PHOTO, GRAPHIC AVAILABLE

CAMBRIDGE, Mass.--Imagine looking at a pool of spilled milk. Your 
brain knows that it's milk and not another white substance like 
sugar, or cottage cheese, but how does it know?

MIT researchers and colleagues investigating how the brain interprets 
the appearance of surfaces think they have an answer. They have found 
that the perception of reflectance and gloss are correlated with 
certain statistical properties of the image. These properties could 
be coded by neurons that respond differentially to light and dark 
spots.

The research team, a collaboration between MIT and the NTT 
Communication Science Labs in Japan, reported its findings in the 
April 18 online issue of Nature.

Studying how the brain analyzes surface appearance is not only 
important to understanding the workings of the human brain, but could 
also help scientists develop better visual systems for robots.
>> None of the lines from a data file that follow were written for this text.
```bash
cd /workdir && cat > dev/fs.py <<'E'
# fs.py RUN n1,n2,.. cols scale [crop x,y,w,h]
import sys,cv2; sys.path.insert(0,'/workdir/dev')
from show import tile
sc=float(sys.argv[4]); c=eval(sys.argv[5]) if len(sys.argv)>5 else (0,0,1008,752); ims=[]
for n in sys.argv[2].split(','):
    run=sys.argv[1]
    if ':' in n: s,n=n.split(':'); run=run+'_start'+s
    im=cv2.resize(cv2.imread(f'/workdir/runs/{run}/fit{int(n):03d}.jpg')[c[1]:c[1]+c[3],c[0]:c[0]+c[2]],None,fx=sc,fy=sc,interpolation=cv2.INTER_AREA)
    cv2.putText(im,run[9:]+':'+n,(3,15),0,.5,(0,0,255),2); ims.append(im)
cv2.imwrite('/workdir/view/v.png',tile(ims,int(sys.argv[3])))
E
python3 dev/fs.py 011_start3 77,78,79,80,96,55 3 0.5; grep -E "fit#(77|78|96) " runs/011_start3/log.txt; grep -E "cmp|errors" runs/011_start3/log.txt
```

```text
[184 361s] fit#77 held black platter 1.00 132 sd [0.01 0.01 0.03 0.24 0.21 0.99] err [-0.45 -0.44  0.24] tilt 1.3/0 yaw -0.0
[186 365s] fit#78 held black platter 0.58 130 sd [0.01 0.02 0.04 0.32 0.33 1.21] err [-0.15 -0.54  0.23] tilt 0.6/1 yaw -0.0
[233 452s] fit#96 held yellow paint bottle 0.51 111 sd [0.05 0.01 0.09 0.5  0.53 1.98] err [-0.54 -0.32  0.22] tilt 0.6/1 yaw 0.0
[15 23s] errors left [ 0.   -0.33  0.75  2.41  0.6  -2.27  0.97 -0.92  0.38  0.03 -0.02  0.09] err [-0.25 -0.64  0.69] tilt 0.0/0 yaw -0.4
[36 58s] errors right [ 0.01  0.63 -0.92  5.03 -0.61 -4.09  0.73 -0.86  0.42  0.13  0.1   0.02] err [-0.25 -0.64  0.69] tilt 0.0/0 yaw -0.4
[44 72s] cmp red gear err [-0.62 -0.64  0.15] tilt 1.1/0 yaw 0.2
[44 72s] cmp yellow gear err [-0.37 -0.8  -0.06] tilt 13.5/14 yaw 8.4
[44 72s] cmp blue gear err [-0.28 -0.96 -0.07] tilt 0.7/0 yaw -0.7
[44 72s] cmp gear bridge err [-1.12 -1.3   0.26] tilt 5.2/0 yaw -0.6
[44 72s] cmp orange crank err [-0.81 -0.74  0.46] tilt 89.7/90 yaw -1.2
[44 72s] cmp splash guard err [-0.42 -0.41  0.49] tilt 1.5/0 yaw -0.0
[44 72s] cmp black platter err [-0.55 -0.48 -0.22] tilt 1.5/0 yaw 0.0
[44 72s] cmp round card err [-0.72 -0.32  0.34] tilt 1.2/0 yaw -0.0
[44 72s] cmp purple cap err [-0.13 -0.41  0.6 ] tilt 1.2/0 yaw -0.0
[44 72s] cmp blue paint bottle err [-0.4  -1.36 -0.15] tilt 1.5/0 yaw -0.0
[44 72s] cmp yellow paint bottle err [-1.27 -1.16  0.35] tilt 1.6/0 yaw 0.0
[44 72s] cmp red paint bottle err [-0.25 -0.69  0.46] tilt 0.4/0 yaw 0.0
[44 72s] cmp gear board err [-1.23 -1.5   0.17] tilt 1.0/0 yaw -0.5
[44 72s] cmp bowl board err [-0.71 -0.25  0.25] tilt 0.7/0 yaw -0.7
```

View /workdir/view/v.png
"We know a lot about the perception of objects, but much less about 
the perception of the materials that the objects are made of," said 
Edward Adelson, an author of the paper and professor of visual 
science in the Department of Brain and Cognitive Sciences at MIT. 
"Our studies show that statistical skewness, which quantifies an 
asymmetry between light and dark patterns, has a strong influence on 
the way a material is perceived."

Analyzing visual attributes such as color, texture, and gloss, is 
critical in everyday tasks such as deciding whether a patch of 
pavement is icy, whether a pancake is cooked, or whether skin is 
healthy, according to the researchers.

In their experiments, the research team asked subjects to rate the 
lightness and glossiness of natural materials such as stucco or 
fabric.  The surfaces have a mix of dark shadows and bright 
highlights, giving rise to distinctive visual patterns.

"Natural surfaces are complicated," said Adelson. "They have bumps 
and dips, and the light reflects in complex ways, producing 
characteristic statistical patterns." These patterns serve as 
signatures both for the shape and the material composing the surface.
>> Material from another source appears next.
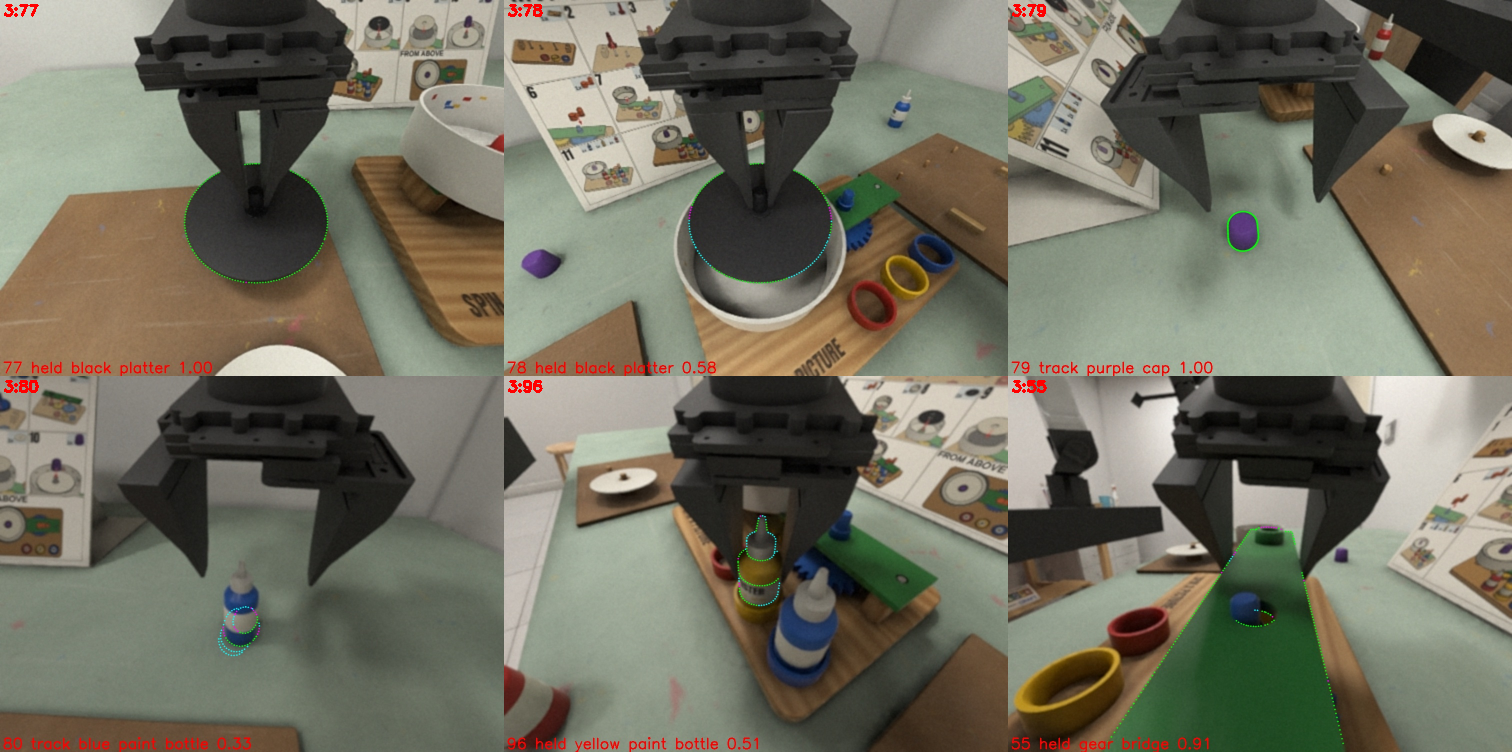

The researchers quantified the images in terms of "luminance 
histograms," which plot the distribution of pixel values. They also 
estimated the histograms of responses of neurons that respond to 
light and dark spots in an image. In both cases, they found that the 
"skewness" of the histogram, which measures its asymmetry, was 
correlated with the subject's perceptions of surface qualities. 
Positive skewness led to darker and glossier surface appearance.

The researchers also found that they could manipulate subjects' 
perceptions of glossiness by digitally manipulating the skewness of 
the images, said study author Lavanya Sharan, an MIT graduate student 
at the Computer Science and Artificial Intelligence Lab.

Technology based on this research could also be useful for autonomous 
vehicles, said Sharan.

"You want to know what kind of surface you're on-is the road dry or 
wet or icy? Are you on a dirt road?  A machine vision system needs to 
make these judgments based on the surface appearance," she said.

The exact neural mechanism for detecting image skewness is unknown, 
but the researchers have offered a tentative model.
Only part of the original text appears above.